第10話 お姉ちゃんが好きだからですか?

「お邪魔します!」


 風無が壊れたパソコンを持ってきたと思ったら、後ろにストーカーがくっついていたという事件が起こってから数分後。


 どうやっても入ることを諦めなさそうな八坂とできるだけ交渉した後、俺は渋々何もしないことを条件に八坂が部屋に入ることを認めた。

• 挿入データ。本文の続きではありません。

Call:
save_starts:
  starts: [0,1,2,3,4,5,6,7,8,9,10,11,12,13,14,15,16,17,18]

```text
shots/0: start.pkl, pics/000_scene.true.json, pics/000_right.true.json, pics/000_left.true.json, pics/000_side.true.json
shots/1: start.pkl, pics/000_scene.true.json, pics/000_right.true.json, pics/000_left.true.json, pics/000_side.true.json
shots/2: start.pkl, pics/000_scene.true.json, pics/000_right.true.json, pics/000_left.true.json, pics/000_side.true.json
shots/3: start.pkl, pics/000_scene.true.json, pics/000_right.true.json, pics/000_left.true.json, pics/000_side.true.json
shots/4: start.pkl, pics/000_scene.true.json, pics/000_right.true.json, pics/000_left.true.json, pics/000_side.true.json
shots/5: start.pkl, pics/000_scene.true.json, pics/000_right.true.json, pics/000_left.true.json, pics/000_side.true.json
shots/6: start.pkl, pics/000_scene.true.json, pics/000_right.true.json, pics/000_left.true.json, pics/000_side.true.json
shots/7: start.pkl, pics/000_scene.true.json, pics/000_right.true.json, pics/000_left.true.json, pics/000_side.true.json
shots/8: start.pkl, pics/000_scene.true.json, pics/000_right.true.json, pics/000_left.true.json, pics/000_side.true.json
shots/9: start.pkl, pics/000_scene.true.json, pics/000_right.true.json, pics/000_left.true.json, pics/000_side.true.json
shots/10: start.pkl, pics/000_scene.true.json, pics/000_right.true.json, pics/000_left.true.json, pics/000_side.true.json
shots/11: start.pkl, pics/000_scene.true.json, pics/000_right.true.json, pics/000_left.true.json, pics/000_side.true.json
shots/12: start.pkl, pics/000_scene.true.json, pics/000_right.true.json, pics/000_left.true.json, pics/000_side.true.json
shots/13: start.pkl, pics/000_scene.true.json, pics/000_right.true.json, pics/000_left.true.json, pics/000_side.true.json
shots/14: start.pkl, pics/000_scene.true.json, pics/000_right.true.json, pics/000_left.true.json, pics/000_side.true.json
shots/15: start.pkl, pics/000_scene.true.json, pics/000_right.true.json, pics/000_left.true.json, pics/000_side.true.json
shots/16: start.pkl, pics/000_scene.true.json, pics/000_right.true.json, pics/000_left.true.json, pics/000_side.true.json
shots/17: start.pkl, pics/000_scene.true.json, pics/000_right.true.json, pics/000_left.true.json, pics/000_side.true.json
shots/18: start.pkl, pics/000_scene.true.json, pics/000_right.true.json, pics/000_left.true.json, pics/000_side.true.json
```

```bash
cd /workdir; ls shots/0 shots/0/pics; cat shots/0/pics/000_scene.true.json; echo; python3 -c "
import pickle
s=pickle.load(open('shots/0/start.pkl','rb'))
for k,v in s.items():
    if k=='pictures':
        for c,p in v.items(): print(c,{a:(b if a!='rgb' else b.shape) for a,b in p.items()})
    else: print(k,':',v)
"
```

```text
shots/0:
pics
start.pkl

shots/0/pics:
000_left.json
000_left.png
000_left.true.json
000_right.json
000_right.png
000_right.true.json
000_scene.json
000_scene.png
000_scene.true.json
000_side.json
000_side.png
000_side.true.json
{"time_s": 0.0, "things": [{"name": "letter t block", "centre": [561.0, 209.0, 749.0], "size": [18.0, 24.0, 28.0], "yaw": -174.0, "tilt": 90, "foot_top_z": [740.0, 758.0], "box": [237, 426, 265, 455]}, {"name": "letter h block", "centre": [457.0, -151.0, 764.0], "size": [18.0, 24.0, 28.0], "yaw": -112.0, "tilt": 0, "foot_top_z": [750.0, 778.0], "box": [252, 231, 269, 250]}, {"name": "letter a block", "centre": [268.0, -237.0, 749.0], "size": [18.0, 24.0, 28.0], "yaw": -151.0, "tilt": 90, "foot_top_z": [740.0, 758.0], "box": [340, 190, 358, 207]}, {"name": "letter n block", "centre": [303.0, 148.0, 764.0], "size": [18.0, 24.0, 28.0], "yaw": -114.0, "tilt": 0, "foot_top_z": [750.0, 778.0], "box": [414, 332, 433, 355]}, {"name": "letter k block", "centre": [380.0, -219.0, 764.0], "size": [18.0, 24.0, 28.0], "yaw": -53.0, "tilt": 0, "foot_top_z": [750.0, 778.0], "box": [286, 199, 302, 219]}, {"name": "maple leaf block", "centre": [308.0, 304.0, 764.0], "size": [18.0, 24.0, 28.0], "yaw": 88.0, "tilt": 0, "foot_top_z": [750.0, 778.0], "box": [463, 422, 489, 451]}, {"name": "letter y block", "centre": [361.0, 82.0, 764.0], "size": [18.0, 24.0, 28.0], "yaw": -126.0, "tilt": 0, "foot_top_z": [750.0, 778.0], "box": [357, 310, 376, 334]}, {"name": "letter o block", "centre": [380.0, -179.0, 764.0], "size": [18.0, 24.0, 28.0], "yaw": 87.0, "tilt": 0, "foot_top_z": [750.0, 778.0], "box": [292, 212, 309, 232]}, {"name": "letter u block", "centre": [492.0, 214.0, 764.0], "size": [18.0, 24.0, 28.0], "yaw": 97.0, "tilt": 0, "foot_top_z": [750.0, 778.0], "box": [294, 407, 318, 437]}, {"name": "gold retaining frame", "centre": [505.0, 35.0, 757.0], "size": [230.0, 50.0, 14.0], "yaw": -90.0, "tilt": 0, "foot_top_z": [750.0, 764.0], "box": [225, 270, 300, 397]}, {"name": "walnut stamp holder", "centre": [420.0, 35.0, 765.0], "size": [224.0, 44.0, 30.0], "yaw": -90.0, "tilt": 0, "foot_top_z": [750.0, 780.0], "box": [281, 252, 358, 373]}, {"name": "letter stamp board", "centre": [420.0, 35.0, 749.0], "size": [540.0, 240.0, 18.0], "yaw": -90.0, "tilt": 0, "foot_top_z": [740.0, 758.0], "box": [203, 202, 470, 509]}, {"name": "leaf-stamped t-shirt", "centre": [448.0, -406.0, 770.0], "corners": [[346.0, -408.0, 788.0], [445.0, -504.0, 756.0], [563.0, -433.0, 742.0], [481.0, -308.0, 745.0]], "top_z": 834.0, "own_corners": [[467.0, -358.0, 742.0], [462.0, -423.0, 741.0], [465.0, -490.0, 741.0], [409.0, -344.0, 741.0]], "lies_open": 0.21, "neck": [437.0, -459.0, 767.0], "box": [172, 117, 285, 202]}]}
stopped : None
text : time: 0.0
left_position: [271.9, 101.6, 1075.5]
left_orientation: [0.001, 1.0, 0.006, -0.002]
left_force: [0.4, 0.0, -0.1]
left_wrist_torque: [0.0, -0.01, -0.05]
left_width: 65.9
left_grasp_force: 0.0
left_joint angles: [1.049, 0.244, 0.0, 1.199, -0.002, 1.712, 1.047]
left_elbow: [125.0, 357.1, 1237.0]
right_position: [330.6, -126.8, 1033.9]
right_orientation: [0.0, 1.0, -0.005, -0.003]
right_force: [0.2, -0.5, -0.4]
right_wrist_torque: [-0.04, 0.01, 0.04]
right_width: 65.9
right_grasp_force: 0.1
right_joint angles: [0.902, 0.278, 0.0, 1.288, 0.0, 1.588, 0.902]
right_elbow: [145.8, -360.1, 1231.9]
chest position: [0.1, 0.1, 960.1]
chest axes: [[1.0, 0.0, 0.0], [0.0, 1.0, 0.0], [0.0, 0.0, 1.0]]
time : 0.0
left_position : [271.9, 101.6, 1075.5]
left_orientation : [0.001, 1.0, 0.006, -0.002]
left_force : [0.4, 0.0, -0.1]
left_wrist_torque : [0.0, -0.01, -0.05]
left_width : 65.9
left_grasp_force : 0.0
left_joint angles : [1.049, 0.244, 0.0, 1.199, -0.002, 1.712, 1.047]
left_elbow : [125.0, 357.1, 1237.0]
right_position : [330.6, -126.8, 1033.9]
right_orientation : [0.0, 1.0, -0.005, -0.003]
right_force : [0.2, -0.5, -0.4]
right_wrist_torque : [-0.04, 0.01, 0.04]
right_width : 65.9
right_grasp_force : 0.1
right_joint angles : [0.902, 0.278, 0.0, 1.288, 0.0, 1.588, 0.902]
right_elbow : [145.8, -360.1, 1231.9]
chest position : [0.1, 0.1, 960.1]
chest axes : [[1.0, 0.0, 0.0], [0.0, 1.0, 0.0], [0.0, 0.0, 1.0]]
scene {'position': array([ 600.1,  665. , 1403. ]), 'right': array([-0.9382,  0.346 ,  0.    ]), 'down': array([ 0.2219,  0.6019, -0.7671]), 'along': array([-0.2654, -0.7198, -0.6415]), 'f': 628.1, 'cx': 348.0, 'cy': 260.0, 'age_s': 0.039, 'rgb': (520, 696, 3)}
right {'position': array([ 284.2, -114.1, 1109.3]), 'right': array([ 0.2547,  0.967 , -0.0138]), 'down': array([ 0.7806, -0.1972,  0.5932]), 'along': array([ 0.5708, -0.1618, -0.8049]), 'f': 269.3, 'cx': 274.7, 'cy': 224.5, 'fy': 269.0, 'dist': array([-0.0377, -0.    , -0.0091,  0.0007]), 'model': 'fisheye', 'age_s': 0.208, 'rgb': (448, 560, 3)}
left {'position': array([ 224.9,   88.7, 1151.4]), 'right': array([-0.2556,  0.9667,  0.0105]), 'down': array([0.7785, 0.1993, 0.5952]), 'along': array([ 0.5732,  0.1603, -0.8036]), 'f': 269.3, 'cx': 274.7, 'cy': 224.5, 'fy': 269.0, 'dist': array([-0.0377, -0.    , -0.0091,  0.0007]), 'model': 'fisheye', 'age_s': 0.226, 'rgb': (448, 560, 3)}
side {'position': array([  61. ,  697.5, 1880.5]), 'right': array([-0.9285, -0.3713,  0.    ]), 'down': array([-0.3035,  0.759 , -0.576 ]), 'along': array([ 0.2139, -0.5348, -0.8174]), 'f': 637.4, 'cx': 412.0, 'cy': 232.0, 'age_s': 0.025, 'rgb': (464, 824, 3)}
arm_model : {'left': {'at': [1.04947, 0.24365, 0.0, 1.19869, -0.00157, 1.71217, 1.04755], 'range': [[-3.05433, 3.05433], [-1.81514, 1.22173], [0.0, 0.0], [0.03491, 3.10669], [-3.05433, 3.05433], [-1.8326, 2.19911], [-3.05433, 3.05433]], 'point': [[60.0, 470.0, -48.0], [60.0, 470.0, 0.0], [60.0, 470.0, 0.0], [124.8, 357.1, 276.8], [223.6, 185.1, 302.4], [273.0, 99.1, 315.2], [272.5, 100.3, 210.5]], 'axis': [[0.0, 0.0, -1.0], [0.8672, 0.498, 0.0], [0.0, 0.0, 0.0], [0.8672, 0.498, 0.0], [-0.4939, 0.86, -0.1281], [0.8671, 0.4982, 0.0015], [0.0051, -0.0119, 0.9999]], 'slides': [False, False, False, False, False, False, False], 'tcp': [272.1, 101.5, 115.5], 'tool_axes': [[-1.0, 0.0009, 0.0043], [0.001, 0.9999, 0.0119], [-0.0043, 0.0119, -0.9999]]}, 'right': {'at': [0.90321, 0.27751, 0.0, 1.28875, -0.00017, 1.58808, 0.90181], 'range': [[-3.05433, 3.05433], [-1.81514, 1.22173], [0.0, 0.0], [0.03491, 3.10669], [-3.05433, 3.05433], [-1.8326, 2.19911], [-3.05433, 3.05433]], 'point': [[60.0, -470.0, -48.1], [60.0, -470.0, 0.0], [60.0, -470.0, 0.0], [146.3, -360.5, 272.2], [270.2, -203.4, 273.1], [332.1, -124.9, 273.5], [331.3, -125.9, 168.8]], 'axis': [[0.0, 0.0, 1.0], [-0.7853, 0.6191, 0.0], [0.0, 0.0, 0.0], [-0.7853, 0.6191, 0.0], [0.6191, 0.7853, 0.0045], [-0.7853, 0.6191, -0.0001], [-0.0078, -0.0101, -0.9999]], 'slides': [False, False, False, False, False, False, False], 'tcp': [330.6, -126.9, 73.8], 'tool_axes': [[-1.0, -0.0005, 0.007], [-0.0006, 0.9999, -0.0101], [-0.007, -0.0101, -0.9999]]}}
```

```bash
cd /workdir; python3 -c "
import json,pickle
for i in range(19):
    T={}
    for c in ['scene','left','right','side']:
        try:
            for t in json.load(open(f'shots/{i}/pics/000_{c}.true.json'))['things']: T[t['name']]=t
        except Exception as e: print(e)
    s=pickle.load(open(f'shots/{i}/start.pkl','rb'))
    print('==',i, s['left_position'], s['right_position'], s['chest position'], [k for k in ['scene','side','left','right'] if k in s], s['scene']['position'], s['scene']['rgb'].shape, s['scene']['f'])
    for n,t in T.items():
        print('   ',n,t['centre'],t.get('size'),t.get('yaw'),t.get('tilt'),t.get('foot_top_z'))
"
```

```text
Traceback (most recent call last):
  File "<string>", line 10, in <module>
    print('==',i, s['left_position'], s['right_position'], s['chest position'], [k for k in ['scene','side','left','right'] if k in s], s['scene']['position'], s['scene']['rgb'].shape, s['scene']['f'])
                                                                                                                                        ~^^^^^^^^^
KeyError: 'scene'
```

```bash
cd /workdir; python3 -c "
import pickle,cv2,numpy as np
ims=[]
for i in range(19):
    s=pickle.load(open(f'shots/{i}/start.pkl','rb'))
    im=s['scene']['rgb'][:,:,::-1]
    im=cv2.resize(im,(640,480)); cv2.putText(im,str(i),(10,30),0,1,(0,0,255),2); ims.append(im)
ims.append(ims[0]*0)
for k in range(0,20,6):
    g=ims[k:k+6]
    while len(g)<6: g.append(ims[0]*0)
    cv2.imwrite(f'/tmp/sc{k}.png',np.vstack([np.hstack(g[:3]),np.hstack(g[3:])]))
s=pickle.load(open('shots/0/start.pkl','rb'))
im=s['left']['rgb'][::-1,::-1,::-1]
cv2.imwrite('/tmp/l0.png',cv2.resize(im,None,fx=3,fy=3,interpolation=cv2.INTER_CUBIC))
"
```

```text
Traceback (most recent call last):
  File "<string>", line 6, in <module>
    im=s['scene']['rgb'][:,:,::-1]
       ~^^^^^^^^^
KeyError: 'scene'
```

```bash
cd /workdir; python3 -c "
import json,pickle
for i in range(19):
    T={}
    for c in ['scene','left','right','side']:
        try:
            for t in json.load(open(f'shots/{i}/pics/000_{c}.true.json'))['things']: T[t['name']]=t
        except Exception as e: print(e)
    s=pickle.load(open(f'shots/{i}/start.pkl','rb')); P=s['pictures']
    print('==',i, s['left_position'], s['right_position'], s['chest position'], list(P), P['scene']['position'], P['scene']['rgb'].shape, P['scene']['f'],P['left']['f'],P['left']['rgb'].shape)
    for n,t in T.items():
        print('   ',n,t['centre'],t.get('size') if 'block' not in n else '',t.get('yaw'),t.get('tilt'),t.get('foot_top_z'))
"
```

 ……なんか、日に日に侵食されていってる気がするんだよな。


「何もするなよ」

「大人しく座ってます」

「座りもするな」

「立ちっぱなしですか!?」


 座ったら床に何か小細工しそうだからな。

 まあ、さすがに立ちっぱなしを強いることはないけど、収納とかテーブルには近づけたくない。


 俺の中の八坂はこういう時テンションマックスで家の中を漁る。


「……じゃ、俺はパソコン見るけど。充電はあるのか?」

「うん」

「偉いな」

「私のことなんだと思ってる?」


 それはとうと、今日風無達が来たことに八坂は関係ないから、俺はすぐにパソコンの前に座る。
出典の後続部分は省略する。